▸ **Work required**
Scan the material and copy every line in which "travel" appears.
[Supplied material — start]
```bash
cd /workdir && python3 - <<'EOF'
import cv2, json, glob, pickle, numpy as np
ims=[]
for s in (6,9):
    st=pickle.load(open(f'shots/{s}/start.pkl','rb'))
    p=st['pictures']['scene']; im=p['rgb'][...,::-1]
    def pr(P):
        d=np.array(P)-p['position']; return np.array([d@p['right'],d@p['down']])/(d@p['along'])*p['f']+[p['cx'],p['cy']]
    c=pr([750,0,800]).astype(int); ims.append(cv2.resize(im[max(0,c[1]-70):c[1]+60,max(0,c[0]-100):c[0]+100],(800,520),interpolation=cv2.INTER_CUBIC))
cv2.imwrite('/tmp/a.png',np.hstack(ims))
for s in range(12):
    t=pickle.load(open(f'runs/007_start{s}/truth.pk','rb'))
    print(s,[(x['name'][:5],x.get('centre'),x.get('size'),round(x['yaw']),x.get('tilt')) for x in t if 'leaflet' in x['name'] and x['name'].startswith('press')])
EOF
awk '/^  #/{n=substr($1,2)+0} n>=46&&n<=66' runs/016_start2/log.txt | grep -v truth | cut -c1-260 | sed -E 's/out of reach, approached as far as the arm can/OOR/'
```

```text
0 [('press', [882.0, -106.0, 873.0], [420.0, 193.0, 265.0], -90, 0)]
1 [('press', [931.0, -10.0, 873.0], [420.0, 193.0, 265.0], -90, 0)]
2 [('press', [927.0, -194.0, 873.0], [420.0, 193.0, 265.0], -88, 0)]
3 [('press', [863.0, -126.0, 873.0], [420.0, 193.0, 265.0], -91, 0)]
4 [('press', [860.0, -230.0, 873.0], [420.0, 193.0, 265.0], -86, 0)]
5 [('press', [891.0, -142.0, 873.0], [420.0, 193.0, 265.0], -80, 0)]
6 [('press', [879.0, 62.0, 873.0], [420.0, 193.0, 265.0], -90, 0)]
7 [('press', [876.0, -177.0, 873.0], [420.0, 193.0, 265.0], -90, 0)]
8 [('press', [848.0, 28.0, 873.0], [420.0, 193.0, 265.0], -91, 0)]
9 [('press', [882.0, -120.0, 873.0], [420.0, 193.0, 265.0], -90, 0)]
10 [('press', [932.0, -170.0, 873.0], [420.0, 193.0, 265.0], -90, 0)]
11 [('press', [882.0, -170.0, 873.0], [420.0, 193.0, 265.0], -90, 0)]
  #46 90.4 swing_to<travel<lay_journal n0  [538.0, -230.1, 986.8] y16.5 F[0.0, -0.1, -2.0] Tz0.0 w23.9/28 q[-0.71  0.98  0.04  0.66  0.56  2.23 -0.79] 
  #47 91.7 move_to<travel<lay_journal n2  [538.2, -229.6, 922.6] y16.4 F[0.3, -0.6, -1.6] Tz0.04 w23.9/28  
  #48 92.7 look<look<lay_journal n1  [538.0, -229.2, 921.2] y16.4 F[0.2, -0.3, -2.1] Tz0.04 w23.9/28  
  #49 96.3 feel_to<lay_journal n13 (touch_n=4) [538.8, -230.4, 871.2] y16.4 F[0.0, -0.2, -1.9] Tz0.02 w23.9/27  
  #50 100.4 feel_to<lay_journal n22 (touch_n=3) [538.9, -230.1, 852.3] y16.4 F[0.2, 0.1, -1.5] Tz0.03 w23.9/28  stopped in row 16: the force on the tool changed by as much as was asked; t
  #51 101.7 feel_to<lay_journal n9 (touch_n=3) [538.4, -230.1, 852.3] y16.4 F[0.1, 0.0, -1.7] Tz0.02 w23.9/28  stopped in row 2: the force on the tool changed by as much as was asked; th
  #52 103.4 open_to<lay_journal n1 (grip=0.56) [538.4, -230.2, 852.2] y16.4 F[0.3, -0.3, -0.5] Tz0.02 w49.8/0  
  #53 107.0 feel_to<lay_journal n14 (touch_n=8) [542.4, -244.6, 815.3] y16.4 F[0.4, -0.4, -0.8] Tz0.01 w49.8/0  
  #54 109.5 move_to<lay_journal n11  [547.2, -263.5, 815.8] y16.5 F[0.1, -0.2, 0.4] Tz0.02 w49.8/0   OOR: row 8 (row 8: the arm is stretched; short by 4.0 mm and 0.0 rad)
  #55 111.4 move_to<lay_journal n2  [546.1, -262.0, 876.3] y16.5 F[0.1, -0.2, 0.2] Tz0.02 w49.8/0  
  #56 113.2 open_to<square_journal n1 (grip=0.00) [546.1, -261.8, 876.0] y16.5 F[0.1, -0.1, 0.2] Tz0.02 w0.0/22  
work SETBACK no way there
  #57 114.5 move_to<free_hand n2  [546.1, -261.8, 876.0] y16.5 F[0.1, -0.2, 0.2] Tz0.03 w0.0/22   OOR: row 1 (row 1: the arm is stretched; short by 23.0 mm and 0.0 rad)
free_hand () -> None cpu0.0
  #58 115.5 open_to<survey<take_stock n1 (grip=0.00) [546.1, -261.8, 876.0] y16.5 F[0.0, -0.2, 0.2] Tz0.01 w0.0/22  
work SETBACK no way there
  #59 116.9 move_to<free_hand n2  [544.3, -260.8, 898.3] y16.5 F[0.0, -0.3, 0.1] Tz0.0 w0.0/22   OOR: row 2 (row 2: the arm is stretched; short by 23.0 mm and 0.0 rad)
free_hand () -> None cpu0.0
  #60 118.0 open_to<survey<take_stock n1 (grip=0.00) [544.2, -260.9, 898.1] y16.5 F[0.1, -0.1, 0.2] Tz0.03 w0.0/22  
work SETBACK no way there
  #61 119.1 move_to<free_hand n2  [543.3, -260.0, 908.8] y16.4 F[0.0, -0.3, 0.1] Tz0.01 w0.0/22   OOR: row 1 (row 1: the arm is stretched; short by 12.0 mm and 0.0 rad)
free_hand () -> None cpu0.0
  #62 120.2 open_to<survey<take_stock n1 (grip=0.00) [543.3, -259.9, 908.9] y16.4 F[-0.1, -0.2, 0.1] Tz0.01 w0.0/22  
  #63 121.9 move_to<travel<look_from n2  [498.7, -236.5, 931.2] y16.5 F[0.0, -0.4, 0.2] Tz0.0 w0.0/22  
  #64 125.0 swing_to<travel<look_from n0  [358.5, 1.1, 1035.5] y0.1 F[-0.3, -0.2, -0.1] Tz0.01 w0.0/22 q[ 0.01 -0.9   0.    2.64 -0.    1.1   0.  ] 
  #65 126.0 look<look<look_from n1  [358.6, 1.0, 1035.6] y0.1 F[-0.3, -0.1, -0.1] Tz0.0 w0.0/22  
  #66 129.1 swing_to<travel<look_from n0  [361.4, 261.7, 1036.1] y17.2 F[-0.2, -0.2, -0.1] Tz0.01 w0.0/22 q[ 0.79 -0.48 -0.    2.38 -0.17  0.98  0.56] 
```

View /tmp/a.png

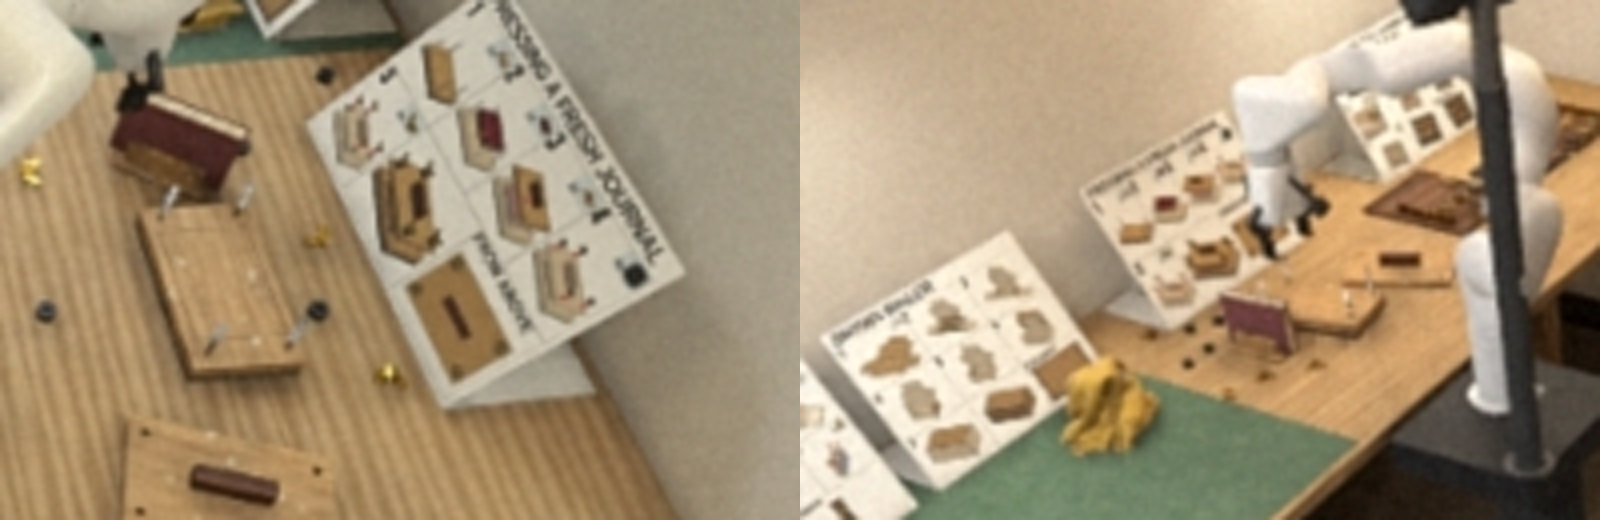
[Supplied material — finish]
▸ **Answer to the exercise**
  #46 90.4 swing_to<travel<lay_journal n0  [538.0, -230.1, 986.8] y16.5 F[0.0, -0.1, -2.0] Tz0.0 w23.9/28 q[-0.71  0.98  0.04  0.66  0.56  2.23 -0.79] 
  #47 91.7 move_to<travel<lay_journal n2  [538.2, -229.6, 922.6] y16.4 F[0.3, -0.6, -1.6] Tz0.04 w23.9/28  
  #63 121.9 move_to<travel<look_from n2  [498.7, -236.5, 931.2] y16.5 F[0.0, -0.4, 0.2] Tz0.0 w0.0/22  
  #64 125.0 swing_to<travel<look_from n0  [358.5, 1.1, 1035.5] y0.1 F[-0.3, -0.2, -0.1] Tz0.01 w0.0/22 q[ 0.01 -0.9   0.    2.64 -0.    1.1   0.  ] 
  #66 129.1 swing_to<travel<look_from n0  [361.4, 261.7, 1036.1] y17.2 F[-0.2, -0.2, -0.1] Tz0.01 w0.0/22 q[ 0.79 -0.48 -0.    2.38 -0.17  0.98  0.56] 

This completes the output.